I’m not calling them muffins. I’m not calling them cupcakes. They are somewhere in between.
They are muf-cakes!
COFFEE CHOCO MUF-CAKES
¾ cup Toll House semisweet chocolate chips
½ cup Toll House espresso chips
¼ cup (½ stick) butter
1 cup Oakhurst Coffee Whole Milk
2 tablespoons brown sugar
2 cups flour (Gluten Free Measure for Measure Flour)
2 teaspoons baking powder
Dash of salt (omit if using salted butter)
- Preheat oven to 350*F and prepare muffin pan (I used paper liners sprayed with no-stick cooking spray.)
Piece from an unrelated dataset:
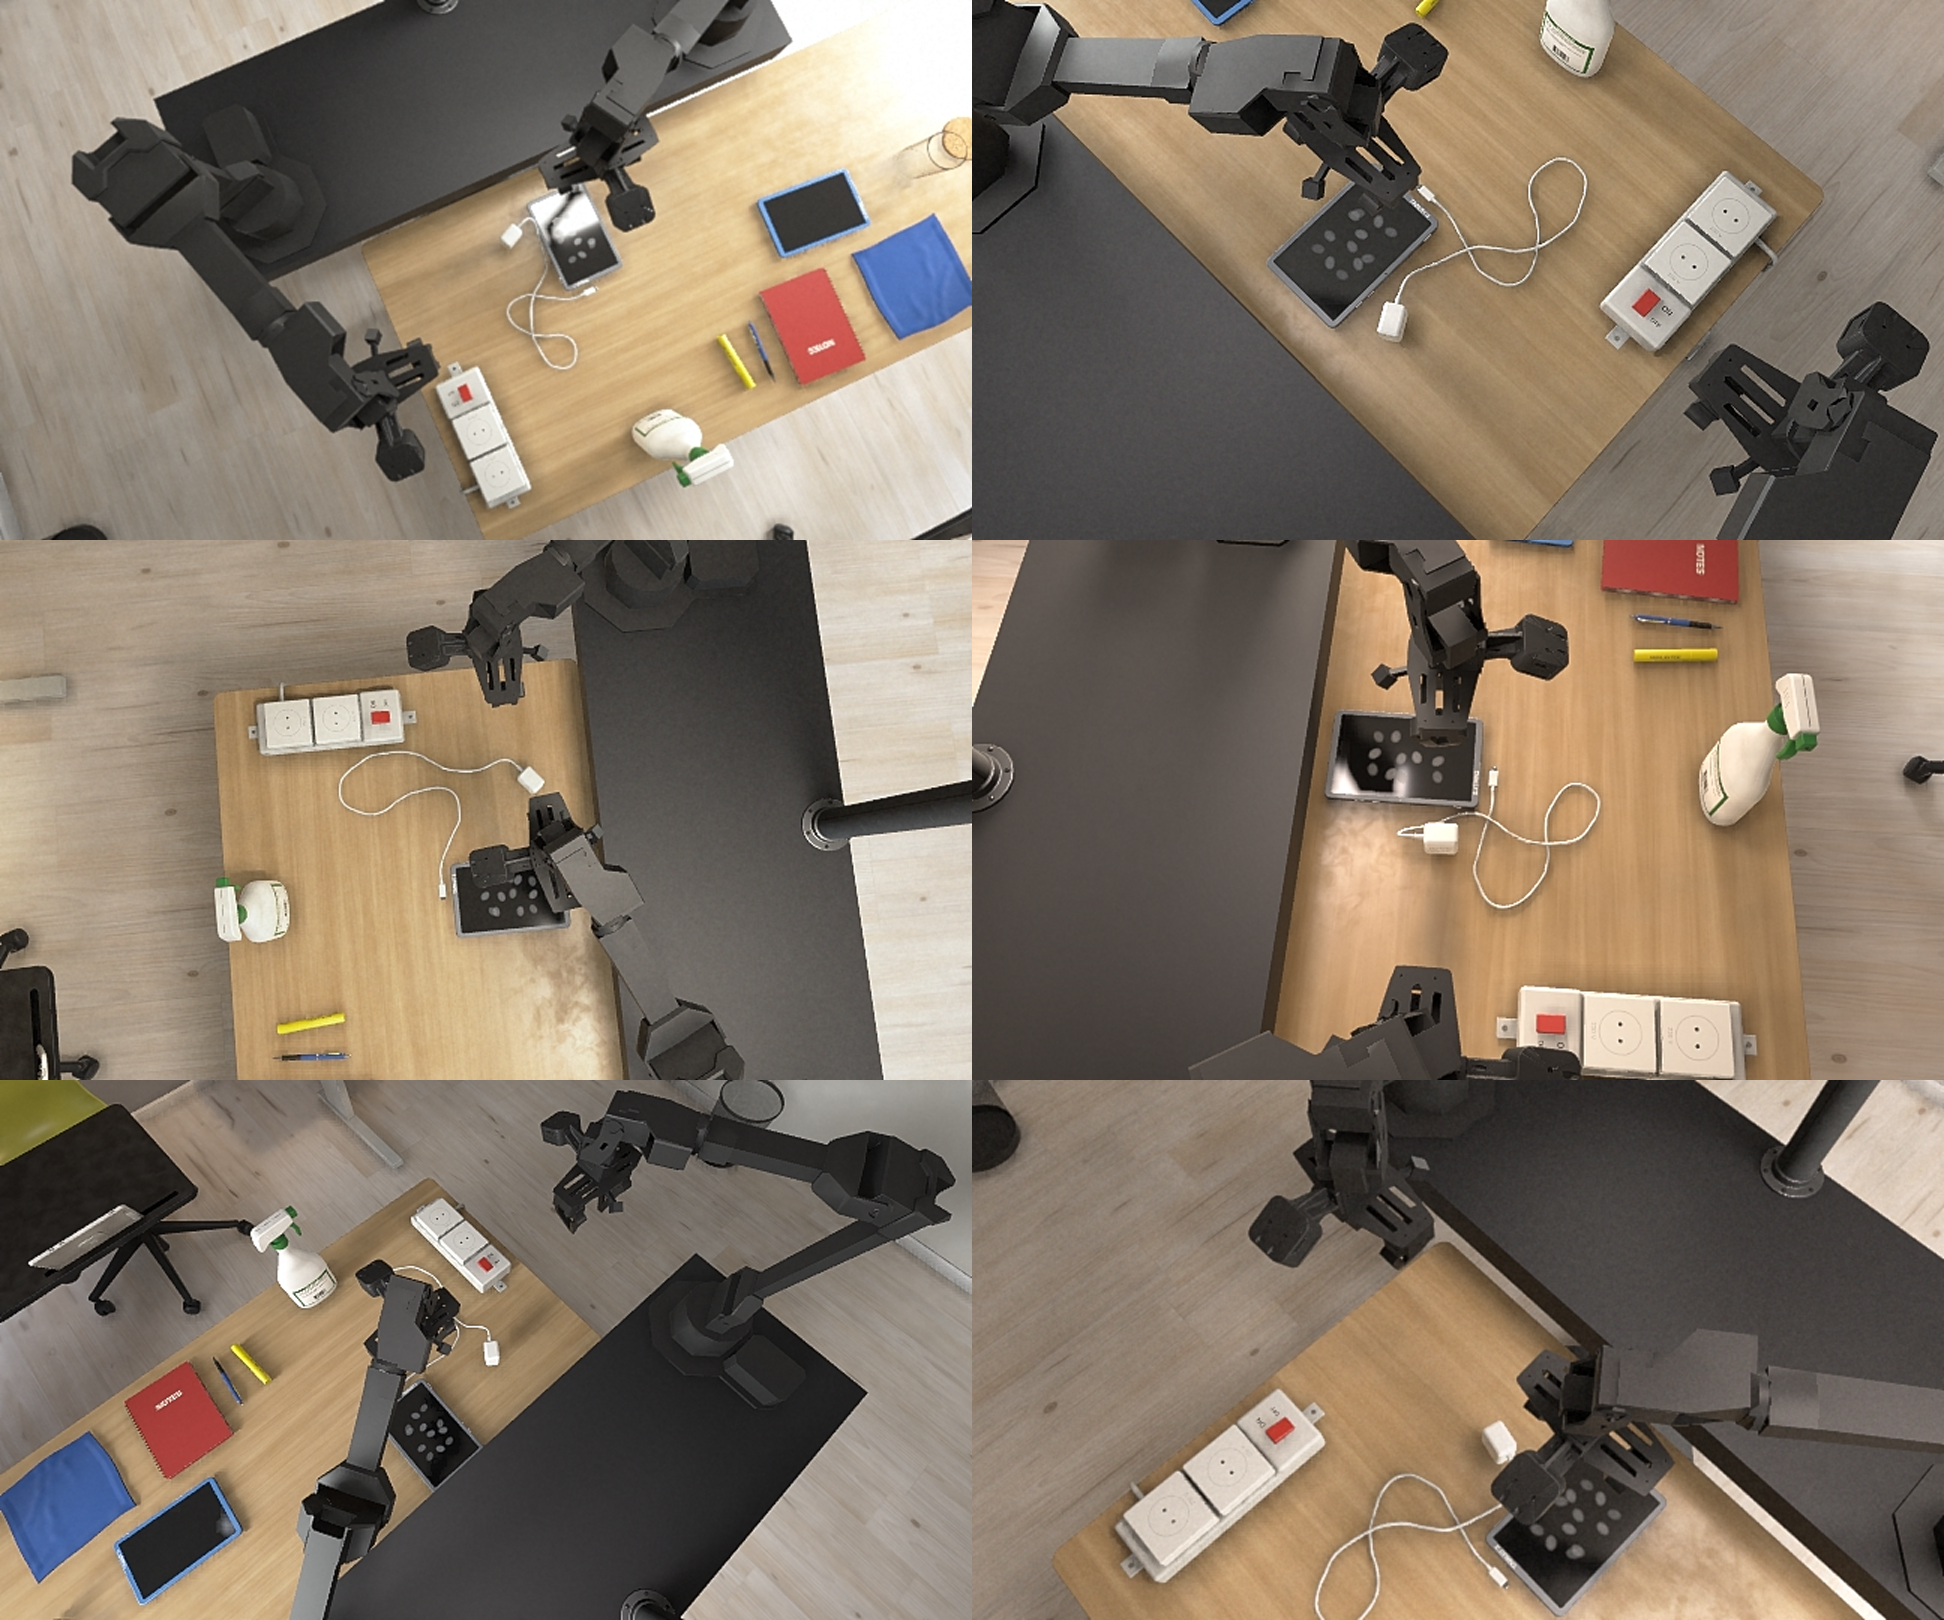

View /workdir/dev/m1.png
- Melt together butter and ¼ cup of chocolate chips either in microwave or on stovetop
- Mix flour, baking powder, and salt.
- In a separate bowl (I used a standmixer but could totally be done by hand) mix milk, egg, and brown sugar. Once blended, add melted butter & chocolate. Mix.
- Add dry ingredients to wet ingredients and mix until smooth.
- Add ½ cup semisweet chocolate chips and ½ cup espresso chips. Mix.
- Fill prepared muffin cups almost full with batter.
- Bake 20-25 minutes
- Let cool before topping with Oozy Cream Cheese Frosting!
Updated: Scratched the cornstarch. Not needed.
OOZY CREAM CHEESE FROSTING
8 oz block of cream cheese – softened
½ cup Oakhurst Heavy Cream
3 to 4 cups confectioners sugar
½ teaspoon vanilla
- Whip cream cheese and heavy cream with eclectic mixer until very smooth.
- With mixer on low, add confectioners sugar about ¼ cup at a time until the frosting reaches your desired thickness. I used about 3 cups.
- Use a piping bag or plastic storage bag with corner snipped to swirl frosting on each muf-cake.